Bart Schaefer wrote:

> ...
> I think implementing some new builtins is the way to go, but I don't
> think the right thing is to have them read a completely new syntax from
> some external file.  I actually have some experience with this:  When
> Z-Code implemented attachment processing extensions, similar to mailcap
> for MIME, in the Z-Mail product, we added a completely new config file
> with new syntax.  Prior to that, all configuration had been in "zscript,"
> the csh-like language accepted by zmail's command parser, and it became
> a hassle (for sysadmins especially) to have to keep track of the extra
> files and learn the extra syntax.  We soon had to add a zscript builtin
> with command-line arguments to replicate the new config's semantics, so
> customizations could all live in the same place.
> In short, if you've already got a programming language, stick with it.

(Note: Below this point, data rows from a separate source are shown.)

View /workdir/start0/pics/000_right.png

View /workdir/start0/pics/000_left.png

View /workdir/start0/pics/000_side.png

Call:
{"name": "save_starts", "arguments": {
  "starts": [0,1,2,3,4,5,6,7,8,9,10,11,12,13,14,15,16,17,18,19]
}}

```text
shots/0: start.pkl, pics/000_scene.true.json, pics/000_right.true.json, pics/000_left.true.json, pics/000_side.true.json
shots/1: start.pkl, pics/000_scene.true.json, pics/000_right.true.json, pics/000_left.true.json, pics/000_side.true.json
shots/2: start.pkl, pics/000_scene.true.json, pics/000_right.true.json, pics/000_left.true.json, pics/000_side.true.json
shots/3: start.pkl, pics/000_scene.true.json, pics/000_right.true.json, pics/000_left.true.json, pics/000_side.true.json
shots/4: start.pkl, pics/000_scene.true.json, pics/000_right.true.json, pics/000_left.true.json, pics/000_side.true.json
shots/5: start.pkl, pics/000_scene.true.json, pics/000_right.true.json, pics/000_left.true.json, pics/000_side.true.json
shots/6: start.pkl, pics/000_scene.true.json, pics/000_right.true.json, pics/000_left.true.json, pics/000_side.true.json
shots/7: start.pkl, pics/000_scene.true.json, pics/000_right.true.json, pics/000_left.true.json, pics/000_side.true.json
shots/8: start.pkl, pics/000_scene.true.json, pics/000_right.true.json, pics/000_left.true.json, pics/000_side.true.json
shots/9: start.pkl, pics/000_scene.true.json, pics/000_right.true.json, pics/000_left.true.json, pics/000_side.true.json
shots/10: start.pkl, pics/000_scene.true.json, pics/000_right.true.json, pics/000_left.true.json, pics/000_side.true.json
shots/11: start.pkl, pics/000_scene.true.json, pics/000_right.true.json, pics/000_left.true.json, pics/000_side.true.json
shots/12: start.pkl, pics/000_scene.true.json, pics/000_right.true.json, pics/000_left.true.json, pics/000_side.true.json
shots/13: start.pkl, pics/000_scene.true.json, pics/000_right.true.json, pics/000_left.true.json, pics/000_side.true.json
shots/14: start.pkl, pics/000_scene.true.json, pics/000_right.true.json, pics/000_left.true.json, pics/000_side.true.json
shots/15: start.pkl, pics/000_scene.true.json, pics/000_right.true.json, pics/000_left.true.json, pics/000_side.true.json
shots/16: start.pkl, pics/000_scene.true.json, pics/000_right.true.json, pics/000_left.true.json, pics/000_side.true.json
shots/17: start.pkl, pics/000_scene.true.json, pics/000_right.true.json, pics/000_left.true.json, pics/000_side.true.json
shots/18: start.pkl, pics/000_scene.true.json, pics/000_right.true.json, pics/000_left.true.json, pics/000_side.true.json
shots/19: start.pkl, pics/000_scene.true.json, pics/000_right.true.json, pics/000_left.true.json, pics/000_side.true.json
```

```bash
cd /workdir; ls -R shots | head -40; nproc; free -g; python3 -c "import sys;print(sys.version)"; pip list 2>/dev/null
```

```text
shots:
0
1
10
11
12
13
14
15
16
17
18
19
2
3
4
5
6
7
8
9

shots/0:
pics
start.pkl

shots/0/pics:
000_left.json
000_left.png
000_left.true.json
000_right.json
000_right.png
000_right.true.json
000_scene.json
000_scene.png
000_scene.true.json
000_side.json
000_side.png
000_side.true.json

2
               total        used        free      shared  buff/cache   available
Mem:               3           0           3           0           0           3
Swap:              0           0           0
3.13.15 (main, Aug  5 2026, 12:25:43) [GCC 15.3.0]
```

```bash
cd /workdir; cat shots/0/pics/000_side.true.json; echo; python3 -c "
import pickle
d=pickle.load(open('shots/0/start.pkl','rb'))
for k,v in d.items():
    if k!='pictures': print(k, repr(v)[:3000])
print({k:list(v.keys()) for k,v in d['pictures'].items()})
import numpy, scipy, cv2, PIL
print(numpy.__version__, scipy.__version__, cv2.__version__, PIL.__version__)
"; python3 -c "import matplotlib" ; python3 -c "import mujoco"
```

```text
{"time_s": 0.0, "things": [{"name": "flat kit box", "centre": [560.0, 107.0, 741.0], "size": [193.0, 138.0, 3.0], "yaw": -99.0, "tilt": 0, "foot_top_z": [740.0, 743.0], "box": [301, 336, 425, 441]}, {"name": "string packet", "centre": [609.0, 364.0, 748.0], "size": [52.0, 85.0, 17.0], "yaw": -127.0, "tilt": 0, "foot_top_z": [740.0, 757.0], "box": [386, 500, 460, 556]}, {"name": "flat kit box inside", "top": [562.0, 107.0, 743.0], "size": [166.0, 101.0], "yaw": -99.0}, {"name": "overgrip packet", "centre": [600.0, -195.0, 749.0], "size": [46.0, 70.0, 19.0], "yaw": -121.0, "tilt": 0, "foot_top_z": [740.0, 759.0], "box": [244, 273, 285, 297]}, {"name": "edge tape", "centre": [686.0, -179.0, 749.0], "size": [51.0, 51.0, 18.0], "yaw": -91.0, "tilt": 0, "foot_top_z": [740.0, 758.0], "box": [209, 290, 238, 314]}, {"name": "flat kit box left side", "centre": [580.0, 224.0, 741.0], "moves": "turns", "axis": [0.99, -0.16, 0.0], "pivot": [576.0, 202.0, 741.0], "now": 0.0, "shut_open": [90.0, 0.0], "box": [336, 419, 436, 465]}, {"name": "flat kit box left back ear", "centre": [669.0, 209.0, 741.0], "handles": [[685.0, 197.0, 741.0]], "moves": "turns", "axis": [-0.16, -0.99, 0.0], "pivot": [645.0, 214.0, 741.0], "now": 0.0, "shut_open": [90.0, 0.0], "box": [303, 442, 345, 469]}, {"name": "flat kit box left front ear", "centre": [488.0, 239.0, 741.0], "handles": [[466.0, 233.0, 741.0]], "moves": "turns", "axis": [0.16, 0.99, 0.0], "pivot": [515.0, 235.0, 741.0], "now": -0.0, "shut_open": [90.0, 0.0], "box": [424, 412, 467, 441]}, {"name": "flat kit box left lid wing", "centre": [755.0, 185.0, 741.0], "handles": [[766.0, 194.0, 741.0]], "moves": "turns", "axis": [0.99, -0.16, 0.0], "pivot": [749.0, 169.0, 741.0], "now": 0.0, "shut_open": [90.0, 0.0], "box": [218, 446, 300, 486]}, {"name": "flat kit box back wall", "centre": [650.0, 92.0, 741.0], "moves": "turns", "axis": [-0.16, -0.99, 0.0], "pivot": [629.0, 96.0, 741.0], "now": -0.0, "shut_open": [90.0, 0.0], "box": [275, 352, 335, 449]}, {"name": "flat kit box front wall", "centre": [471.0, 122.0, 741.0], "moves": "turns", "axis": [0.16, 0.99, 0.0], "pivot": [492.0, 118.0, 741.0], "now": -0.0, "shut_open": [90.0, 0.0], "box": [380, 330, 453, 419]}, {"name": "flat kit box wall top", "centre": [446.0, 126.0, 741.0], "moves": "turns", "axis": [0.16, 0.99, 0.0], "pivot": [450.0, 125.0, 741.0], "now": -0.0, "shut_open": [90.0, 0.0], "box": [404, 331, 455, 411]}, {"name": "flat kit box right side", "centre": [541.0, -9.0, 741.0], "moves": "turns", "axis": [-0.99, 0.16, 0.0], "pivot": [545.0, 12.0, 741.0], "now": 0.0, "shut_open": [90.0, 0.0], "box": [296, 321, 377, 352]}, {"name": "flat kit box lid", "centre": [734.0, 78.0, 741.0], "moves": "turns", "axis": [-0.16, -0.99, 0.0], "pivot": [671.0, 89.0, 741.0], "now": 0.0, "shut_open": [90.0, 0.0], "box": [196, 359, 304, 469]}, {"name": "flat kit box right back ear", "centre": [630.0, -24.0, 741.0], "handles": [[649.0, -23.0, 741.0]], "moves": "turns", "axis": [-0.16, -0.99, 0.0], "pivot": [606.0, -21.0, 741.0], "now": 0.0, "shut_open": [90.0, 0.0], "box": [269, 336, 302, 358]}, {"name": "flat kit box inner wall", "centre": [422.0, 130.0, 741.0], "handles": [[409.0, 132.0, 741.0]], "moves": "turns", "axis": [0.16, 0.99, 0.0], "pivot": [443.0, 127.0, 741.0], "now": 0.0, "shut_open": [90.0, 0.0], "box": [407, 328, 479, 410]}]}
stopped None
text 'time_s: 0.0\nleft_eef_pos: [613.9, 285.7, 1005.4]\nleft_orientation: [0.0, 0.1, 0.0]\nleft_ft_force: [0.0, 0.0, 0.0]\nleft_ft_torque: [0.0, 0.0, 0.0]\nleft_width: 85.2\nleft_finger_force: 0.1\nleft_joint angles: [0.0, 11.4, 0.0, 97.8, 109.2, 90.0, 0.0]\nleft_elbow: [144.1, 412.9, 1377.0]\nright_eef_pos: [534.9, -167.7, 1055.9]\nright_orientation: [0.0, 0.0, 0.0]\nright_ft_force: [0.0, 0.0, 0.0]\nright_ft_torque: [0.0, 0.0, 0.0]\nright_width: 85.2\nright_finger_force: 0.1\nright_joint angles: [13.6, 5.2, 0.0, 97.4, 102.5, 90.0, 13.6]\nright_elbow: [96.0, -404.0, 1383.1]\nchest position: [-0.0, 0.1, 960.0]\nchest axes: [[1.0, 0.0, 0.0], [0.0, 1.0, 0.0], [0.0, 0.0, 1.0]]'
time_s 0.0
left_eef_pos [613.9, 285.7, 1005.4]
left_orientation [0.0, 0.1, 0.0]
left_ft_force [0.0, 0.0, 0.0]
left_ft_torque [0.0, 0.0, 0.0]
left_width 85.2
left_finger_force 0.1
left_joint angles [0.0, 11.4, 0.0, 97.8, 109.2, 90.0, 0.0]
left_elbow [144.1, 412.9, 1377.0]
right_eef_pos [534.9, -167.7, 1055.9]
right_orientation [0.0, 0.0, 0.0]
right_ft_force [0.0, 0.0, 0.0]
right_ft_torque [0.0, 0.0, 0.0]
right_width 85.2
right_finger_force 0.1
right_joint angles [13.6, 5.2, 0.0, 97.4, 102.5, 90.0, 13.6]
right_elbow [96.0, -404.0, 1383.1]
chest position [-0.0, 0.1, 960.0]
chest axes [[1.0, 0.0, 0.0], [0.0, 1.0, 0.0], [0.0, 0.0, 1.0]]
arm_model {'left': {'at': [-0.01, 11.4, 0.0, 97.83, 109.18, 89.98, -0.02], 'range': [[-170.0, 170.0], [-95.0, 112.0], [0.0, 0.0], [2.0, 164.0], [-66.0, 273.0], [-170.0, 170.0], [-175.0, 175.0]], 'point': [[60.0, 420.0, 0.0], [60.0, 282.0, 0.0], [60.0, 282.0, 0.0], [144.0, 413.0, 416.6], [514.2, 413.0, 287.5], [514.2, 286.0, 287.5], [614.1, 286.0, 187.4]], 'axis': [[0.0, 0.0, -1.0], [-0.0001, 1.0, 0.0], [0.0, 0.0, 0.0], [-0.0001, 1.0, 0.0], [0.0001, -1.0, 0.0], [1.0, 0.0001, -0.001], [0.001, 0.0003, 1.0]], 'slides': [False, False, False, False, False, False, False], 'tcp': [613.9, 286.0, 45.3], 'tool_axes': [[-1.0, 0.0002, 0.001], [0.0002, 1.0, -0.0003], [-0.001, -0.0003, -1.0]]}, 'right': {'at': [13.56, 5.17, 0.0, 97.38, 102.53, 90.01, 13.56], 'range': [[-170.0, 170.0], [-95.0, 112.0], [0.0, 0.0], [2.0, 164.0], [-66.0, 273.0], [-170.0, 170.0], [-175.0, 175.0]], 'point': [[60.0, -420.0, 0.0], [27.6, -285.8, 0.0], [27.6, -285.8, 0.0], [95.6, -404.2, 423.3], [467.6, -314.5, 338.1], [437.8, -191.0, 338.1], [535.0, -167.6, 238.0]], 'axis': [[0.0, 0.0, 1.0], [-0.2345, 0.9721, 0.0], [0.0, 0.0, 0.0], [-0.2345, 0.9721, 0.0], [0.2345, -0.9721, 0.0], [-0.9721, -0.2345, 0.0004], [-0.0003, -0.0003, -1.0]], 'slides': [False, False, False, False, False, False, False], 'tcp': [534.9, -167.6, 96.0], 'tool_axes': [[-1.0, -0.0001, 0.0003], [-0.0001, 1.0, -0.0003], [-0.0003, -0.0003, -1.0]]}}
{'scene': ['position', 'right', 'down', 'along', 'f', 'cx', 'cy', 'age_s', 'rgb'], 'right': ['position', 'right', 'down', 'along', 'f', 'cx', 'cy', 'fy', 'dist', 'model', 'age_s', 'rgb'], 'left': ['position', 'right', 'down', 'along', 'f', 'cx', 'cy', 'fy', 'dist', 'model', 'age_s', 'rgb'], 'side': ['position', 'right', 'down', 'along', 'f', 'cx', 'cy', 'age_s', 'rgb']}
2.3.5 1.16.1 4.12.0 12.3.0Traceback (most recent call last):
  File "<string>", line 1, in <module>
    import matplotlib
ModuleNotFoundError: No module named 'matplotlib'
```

I agree that we should use as much of the current shell syntax/lexer/parser/...
as possible, I just wouldn't want to change too much of that
code. I hadn't thought of using more than one new builtin, maybe there 
is a way we could go...

> } Also, we should have some kind of democratic decision about the
> } syntax. Let me start with a first suggestion:
> I think what you've outlined is actually more verbose than necessary.
> For example:

Yes, I know, it was done to improve readibility, which, if I
understood the complaints correctly, is one of the major problems with 

> } pattern */X11/* do     # `pattern' is for defining pattern compctls
> } command xterm do       # `command' is for normal compctls
> Why separate them?  Will it ever make sense to say
> 	command *X* do
> ??  Why not treat everything with wildcards as a pattern, and otherwise
> as a command?

That's what I did with compctl...

> Another example:
> }       strings display name  # this is -k '(display name)'
> Since we're not talking compctl command lines any more, we don't need
> both "inline array syntax" and named arrays, so just use a standard
> array assignment and then refer to it by array name later.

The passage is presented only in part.